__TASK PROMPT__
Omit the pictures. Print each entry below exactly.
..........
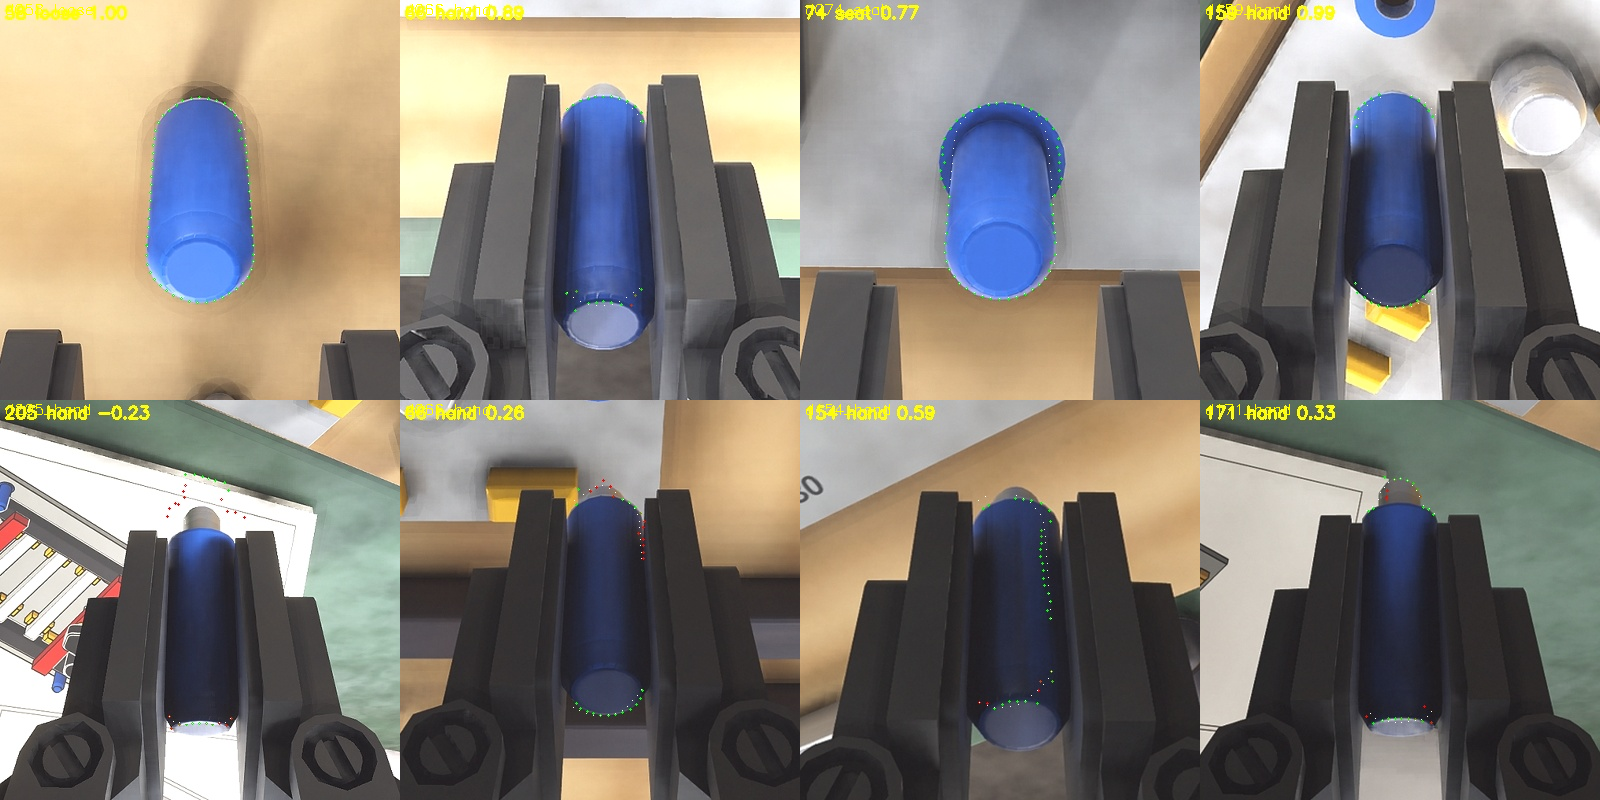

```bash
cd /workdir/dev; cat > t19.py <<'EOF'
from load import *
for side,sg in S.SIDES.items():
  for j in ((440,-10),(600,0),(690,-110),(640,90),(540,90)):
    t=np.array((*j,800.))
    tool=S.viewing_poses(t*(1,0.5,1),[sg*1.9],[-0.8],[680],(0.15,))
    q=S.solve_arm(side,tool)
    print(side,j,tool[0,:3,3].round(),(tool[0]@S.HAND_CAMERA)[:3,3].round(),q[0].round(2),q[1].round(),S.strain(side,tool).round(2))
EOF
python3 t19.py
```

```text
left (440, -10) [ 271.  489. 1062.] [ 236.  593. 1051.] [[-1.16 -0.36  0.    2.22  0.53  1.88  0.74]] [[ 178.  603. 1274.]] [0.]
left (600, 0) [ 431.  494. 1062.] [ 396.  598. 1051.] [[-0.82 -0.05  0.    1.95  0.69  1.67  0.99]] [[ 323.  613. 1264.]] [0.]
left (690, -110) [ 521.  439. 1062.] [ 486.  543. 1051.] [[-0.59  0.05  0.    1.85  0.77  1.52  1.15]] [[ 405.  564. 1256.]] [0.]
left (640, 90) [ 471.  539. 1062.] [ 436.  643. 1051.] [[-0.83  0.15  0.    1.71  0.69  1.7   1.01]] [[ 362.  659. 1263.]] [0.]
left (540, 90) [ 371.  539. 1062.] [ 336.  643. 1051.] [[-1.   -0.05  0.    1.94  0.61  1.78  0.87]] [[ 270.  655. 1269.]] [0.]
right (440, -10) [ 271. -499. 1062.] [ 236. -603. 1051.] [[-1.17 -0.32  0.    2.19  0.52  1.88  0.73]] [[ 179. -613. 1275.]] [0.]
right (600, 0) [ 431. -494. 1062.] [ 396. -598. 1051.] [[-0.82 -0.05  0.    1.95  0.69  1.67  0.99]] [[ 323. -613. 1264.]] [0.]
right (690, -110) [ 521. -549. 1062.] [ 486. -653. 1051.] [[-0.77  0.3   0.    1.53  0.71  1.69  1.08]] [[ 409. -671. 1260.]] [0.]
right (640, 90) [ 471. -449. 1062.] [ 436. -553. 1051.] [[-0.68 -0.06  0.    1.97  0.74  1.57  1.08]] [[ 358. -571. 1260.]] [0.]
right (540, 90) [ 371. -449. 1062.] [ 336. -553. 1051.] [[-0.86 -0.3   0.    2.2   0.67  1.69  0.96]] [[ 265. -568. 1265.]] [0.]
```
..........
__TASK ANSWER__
```bash
cd /workdir/dev; cat > t19.py <<'EOF'
from load import *
for side,sg in S.SIDES.items():
  for j in ((440,-10),(600,0),(690,-110),(640,90),(540,90)):
    t=np.array((*j,800.))
    tool=S.viewing_poses(t*(1,0.5,1),[sg*1.9],[-0.8],[680],(0.15,))
    q=S.solve_arm(side,tool)
    print(side,j,tool[0,:3,3].round(),(tool[0]@S.HAND_CAMERA)[:3,3].round(),q[0].round(2),q[1].round(),S.strain(side,tool).round(2))
EOF
python3 t19.py
```

```text
left (440, -10) [ 271.  489. 1062.] [ 236.  593. 1051.] [[-1.16 -0.36  0.    2.22  0.53  1.88  0.74]] [[ 178.  603. 1274.]] [0.]
left (600, 0) [ 431.  494. 1062.] [ 396.  598. 1051.] [[-0.82 -0.05  0.    1.95  0.69  1.67  0.99]] [[ 323.  613. 1264.]] [0.]
left (690, -110) [ 521.  439. 1062.] [ 486.  543. 1051.] [[-0.59  0.05  0.    1.85  0.77  1.52  1.15]] [[ 405.  564. 1256.]] [0.]
left (640, 90) [ 471.  539. 1062.] [ 436.  643. 1051.] [[-0.83  0.15  0.    1.71  0.69  1.7   1.01]] [[ 362.  659. 1263.]] [0.]
left (540, 90) [ 371.  539. 1062.] [ 336.  643. 1051.] [[-1.   -0.05  0.    1.94  0.61  1.78  0.87]] [[ 270.  655. 1269.]] [0.]
right (440, -10) [ 271. -499. 1062.] [ 236. -603. 1051.] [[-1.17 -0.32  0.    2.19  0.52  1.88  0.73]] [[ 179. -613. 1275.]] [0.]
right (600, 0) [ 431. -494. 1062.] [ 396. -598. 1051.] [[-0.82 -0.05  0.    1.95  0.69  1.67  0.99]] [[ 323. -613. 1264.]] [0.]
right (690, -110) [ 521. -549. 1062.] [ 486. -653. 1051.] [[-0.77  0.3   0.    1.53  0.71  1.69  1.08]] [[ 409. -671. 1260.]] [0.]
right (640, 90) [ 471. -449. 1062.] [ 436. -553. 1051.] [[-0.68 -0.06  0.    1.97  0.74  1.57  1.08]] [[ 358. -571. 1260.]] [0.]
right (540, 90) [ 371. -449. 1062.] [ 336. -553. 1051.] [[-0.86 -0.3   0.    2.2   0.67  1.69  0.96]] [[ 265. -568. 1265.]] [0.]
```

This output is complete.